Consolidating Student Loans Can Improve Your FICO Score
Most people are aware that consolidating student loans can greatly lower their monthly payments. However, many borrowers don’t realize how great of an impact consolidating student loans can have on their FICO score. Consolidating student loans is perhaps one of the most effective ways to quickly improve your FICO score, in turn saving a great deal of money on future big ticket credit purchases like cars and homes.

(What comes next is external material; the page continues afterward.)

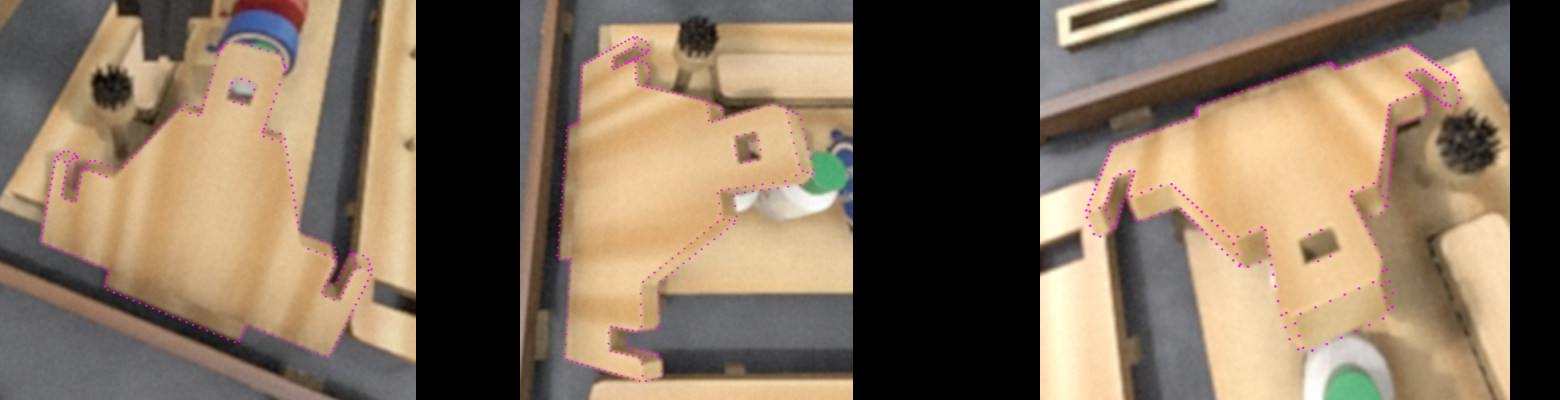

The anatomy of a FICO score
A FICO score is derived from giving a numerical value to different elements of creditworthiness and running those numbers through a complex algorithm. The score considers your current and past financial situation in order to make a prediction about how likely you are to pay your bills on time in the future. Each credit-worthiness factor is weighted according to its importance:
35% - Payment history
30% - Amount of debt owed
10% - Length of credit history
10% - Types of current credit
15% - Miscellaneous
The direct impact of consolidating student loans on your credit
The first way that consolidating student loans positively impacts your FICO score is by closing all of the open student loans and replacing them with one, predictable, fixed interest loan. Because the amount of debt owed is such a highly ranked factor, reducing the amount owed can make a big impact on your overall score. Lenders most certainly consider debt to income ratio when deciding if you can comfortably take on a new payment. Because consolidating student loans can reduce your monthly student payment by up to 60%, your debt to income ratio can be significantly lowered.
If a graduate with a $30,000 debt pays around $313 per month before refinancing. After consolidating student loans, the new loan payment is around $106, freeing up an additional $207 per month. When considering the purchase of a new vehicle with a $300 monthly payment, having an extra $200 a month in disposable income can be a deciding factor on whether or not you can secure the auto loan at a favorable interest rate.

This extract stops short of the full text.